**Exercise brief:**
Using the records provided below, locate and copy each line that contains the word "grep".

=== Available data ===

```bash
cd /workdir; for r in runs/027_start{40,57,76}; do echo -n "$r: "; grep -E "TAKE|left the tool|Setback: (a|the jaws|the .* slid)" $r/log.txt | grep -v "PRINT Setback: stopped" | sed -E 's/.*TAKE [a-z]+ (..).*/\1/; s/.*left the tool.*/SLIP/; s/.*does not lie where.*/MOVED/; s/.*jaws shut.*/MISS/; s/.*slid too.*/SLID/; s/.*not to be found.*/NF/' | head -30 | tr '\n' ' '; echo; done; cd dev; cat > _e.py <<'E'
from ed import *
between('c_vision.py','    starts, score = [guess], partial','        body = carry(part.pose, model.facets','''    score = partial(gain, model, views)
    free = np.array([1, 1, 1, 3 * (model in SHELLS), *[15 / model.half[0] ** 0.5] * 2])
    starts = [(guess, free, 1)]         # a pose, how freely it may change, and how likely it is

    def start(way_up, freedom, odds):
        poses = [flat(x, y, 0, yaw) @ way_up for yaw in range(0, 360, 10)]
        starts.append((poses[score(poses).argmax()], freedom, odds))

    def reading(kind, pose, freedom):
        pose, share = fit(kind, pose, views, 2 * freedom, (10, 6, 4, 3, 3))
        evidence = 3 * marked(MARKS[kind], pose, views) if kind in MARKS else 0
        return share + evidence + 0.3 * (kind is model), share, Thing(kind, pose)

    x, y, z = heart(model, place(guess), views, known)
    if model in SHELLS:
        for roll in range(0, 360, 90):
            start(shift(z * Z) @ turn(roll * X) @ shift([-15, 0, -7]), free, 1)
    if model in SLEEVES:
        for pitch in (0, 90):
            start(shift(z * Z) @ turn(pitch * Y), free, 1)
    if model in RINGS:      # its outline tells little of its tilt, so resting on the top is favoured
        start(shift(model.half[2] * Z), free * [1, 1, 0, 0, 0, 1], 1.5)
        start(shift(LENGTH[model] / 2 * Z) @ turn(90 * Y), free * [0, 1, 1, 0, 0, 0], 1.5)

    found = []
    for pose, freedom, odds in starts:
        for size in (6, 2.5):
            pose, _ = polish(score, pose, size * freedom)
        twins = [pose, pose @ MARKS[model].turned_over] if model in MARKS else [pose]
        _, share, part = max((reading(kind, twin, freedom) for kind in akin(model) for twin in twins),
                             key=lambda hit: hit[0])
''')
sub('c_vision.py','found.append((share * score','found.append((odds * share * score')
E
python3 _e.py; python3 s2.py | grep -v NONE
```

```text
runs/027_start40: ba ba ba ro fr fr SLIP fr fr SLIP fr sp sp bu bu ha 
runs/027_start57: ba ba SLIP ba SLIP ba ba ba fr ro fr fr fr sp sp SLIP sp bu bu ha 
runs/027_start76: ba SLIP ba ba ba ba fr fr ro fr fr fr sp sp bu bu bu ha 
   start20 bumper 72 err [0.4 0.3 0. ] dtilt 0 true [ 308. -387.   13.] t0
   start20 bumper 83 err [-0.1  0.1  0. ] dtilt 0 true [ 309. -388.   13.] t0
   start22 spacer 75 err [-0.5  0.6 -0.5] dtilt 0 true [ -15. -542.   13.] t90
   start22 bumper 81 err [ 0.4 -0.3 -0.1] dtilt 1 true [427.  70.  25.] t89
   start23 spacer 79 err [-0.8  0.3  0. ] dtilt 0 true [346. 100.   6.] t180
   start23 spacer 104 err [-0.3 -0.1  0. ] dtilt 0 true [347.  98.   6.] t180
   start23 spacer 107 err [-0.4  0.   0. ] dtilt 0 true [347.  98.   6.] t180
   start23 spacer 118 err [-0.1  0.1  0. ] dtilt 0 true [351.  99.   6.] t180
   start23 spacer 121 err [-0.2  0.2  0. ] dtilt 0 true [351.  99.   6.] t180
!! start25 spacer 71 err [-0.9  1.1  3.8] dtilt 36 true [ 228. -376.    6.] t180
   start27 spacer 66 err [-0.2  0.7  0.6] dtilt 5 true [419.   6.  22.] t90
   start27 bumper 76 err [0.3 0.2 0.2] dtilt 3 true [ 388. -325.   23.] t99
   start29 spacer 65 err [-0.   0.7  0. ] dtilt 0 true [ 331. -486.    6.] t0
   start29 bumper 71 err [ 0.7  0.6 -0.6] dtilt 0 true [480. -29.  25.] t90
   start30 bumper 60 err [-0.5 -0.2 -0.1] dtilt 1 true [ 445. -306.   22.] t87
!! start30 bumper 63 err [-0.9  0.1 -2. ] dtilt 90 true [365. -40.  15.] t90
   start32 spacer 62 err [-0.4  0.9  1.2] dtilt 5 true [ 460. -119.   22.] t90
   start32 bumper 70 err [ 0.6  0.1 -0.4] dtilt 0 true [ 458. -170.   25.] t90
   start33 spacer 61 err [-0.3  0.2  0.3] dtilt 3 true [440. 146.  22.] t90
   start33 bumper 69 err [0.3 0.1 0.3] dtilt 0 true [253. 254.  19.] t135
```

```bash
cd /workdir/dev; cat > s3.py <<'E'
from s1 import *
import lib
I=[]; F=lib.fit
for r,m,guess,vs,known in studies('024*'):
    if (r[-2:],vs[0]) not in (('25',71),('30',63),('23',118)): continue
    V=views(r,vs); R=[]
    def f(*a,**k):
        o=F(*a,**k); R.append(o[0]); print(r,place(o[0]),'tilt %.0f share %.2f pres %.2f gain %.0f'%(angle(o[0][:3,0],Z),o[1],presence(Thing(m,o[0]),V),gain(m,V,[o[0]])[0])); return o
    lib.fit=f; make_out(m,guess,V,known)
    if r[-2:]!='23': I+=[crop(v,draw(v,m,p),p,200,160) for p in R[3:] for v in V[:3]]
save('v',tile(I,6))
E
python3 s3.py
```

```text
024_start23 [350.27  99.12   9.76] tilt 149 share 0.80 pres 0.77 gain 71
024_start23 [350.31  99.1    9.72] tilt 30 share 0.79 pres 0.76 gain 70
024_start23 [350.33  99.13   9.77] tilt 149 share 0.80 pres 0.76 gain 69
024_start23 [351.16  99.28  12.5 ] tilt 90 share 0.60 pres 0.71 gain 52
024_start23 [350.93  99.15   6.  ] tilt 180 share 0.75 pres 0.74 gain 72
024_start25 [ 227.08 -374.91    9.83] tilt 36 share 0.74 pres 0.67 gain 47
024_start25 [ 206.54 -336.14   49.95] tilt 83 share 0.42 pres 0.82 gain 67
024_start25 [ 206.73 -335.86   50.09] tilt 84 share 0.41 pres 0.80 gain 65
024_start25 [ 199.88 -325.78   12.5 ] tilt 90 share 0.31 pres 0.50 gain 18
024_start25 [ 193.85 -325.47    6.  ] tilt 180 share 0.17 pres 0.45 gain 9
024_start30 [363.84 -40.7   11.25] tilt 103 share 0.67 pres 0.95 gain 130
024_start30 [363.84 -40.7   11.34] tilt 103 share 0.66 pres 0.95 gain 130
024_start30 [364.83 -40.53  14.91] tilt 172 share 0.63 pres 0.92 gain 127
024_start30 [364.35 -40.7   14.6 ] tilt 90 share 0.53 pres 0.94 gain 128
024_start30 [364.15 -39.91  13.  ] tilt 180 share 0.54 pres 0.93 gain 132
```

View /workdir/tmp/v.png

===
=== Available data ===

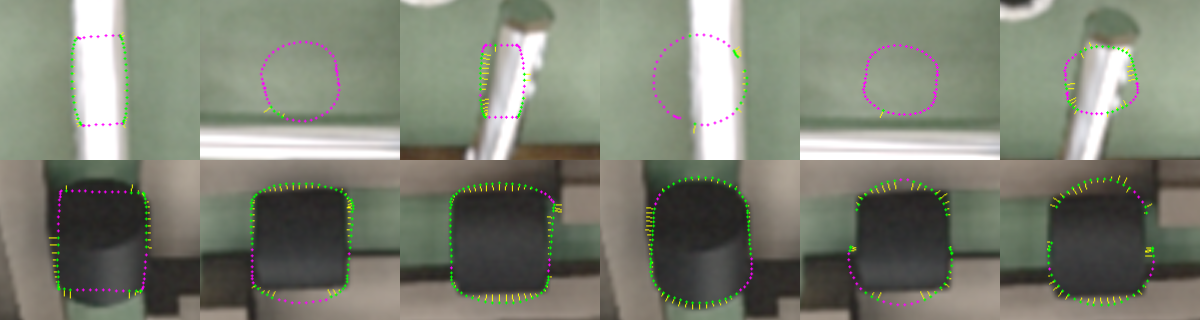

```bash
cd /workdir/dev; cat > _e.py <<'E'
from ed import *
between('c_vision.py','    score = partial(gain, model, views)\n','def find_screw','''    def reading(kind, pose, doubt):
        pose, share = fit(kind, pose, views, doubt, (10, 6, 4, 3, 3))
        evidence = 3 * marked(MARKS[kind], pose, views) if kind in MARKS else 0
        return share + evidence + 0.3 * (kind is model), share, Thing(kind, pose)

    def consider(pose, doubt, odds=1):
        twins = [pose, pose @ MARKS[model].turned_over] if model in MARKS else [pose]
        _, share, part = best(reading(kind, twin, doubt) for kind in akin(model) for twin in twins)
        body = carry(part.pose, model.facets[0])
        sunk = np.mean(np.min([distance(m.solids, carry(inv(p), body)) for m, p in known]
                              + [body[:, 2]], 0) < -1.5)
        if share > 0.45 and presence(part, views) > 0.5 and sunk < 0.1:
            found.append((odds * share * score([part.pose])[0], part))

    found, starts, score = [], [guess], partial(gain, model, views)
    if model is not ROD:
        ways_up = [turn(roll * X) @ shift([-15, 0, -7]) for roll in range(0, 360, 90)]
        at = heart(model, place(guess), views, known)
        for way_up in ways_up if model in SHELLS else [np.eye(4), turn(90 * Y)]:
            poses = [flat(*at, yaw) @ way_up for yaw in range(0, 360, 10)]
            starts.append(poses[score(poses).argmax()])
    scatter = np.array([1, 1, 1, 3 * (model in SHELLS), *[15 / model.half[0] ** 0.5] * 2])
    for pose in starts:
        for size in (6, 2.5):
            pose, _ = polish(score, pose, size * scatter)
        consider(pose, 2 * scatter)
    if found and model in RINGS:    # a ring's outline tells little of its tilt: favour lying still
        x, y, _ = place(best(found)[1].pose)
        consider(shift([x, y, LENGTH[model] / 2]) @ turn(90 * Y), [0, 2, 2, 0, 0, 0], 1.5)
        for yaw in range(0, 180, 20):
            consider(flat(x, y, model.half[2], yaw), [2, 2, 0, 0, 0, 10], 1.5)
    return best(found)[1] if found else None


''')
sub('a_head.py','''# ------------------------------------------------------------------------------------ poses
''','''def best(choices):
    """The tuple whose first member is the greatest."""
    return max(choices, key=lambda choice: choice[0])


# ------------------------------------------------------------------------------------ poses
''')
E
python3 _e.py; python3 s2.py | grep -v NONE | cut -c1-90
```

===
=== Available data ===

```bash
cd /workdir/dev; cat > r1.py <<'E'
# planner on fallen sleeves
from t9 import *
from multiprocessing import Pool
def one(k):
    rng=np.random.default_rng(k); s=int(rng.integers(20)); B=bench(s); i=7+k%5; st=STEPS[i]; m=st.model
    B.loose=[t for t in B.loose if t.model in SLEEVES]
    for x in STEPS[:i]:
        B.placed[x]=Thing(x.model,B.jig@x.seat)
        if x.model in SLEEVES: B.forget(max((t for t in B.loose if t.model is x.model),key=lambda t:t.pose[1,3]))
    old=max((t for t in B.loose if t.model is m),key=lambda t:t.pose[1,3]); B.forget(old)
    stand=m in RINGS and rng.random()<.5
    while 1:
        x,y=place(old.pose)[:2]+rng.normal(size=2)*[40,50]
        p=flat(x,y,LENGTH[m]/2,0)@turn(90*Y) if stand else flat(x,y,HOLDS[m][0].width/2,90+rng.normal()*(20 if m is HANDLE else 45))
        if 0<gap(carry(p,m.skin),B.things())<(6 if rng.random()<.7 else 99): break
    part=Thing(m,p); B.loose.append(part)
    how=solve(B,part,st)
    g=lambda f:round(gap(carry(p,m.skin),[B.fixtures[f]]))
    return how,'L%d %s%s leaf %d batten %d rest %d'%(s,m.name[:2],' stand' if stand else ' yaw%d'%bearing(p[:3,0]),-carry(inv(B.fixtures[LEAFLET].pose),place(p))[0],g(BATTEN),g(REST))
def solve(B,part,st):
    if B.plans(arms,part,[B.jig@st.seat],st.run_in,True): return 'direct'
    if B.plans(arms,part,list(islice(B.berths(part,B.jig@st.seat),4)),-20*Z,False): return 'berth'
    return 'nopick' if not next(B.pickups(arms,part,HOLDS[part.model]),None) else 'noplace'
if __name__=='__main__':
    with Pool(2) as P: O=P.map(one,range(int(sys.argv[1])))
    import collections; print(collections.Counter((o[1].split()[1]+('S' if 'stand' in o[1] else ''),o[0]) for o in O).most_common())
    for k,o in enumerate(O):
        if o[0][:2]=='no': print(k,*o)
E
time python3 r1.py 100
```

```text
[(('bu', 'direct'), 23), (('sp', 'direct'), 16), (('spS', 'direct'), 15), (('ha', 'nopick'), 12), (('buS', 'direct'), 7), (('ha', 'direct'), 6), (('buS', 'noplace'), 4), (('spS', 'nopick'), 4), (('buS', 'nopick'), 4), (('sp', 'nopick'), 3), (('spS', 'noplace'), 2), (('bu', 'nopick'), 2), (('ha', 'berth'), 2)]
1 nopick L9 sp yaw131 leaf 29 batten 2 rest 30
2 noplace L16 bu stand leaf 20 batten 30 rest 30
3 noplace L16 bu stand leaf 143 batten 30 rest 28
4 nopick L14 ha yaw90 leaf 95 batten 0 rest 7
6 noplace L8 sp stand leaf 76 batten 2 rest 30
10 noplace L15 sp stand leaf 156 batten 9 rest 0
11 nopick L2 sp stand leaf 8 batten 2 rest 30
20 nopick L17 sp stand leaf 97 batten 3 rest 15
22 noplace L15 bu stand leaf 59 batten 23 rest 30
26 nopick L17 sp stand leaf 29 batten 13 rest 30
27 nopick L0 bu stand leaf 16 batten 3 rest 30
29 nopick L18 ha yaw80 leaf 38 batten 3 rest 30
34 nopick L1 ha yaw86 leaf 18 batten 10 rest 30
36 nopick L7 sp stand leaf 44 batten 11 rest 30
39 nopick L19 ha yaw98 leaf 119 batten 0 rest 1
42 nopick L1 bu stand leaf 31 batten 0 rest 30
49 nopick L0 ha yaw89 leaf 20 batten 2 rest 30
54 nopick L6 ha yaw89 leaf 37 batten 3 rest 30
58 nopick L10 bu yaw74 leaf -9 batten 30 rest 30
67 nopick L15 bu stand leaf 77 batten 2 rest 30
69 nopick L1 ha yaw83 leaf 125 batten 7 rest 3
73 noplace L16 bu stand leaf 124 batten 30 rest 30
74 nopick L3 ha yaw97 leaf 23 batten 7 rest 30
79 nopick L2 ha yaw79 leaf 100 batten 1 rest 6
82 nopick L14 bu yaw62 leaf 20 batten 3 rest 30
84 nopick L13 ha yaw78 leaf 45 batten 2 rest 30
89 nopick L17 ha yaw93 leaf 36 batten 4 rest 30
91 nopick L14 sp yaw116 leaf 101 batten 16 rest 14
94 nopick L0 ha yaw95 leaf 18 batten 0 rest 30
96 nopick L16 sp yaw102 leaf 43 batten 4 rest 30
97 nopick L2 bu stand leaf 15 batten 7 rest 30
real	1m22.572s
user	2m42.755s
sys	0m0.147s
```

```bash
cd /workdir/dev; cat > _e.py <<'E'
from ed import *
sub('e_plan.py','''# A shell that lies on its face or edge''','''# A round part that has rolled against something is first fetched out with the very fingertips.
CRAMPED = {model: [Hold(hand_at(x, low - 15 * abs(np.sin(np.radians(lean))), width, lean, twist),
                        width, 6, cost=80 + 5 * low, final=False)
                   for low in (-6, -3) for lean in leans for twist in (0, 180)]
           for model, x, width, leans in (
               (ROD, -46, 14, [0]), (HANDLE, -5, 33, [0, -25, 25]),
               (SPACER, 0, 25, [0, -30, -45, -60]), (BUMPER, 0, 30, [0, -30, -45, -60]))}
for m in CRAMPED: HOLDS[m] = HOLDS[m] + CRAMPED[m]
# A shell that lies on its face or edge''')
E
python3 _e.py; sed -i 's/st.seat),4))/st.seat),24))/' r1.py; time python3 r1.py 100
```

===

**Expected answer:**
cd /workdir; for r in runs/027_start{40,57,76}; do echo -n "$r: "; grep -E "TAKE|left the tool|Setback: (a|the jaws|the .* slid)" $r/log.txt | grep -v "PRINT Setback: stopped" | sed -E 's/.*TAKE [a-z]+ (..).*/\1/; s/.*left the tool.*/SLIP/; s/.*does not lie where.*/MOVED/; s/.*jaws shut.*/MISS/; s/.*slid too.*/SLID/; s/.*not to be found.*/NF/' | head -30 | tr '\n' ' '; echo; done; cd dev; cat > _e.py <<'E'
python3 _e.py; python3 s2.py | grep -v NONE
python3 _e.py; python3 s2.py | grep -v NONE | cut -c1-90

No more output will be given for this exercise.